Johannessen, Carl L. and May Chen Fogg. 1982 Melanotic chicken use and Chinese traits in Guatemala. Revista de Historla de America 93:427-434. Mexico.

Langdon, Robert. 1980 When the blue egg chickens come home to roost. The Journal of Pacific History 24:24-36 and 164-192.

Ramírez, José Miguel. 1990/91. Transpacific Contacts: The Mapuche Connection. Rapa Nui Journal Vol. 4 Nº 4:53-55

Reilly, F. Kent. 1987 The Ecological Origins of Olmec Symbols of Rulership. Master’s thesis, University of Texas at Austin.

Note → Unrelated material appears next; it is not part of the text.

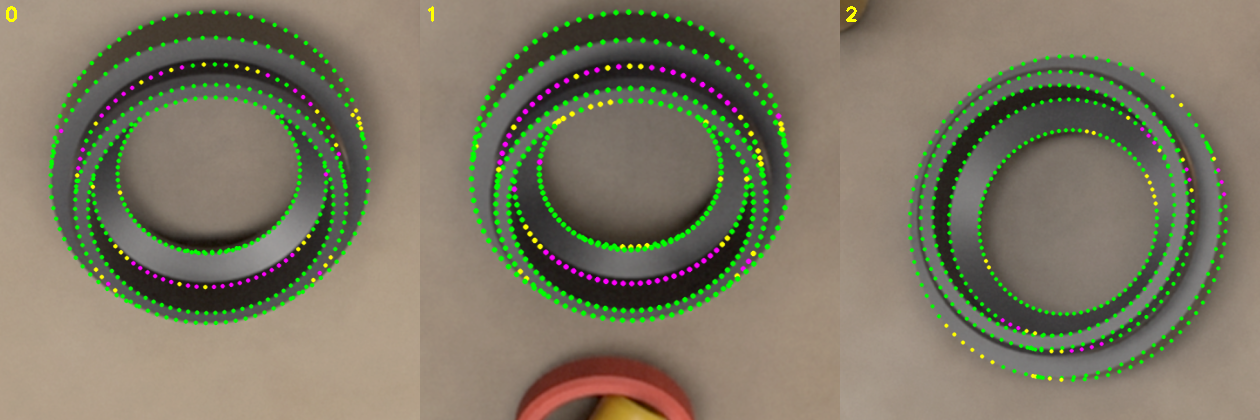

___. 1991 Olmec Iconographic Influences onthe Symbols of Maya Rulership: An Examination of Possible Sources. In Sixth Palenque Round Table, 1986, edited by Virginia M. Fields (General Editor, Merle Greene Robertson), pp. 151-166. Norman:University of Oklahoma Press.

Simoons, Frederick J. 1966 Eat Not This Flesh: Food Avoidance in the Old World. Madison:University of Wisconsin Press.

Heekeren, H.R. van. 1958. The bronze-iron age of Indonesia. 's-Gravenhage-Martinus Nijhoff, 1958.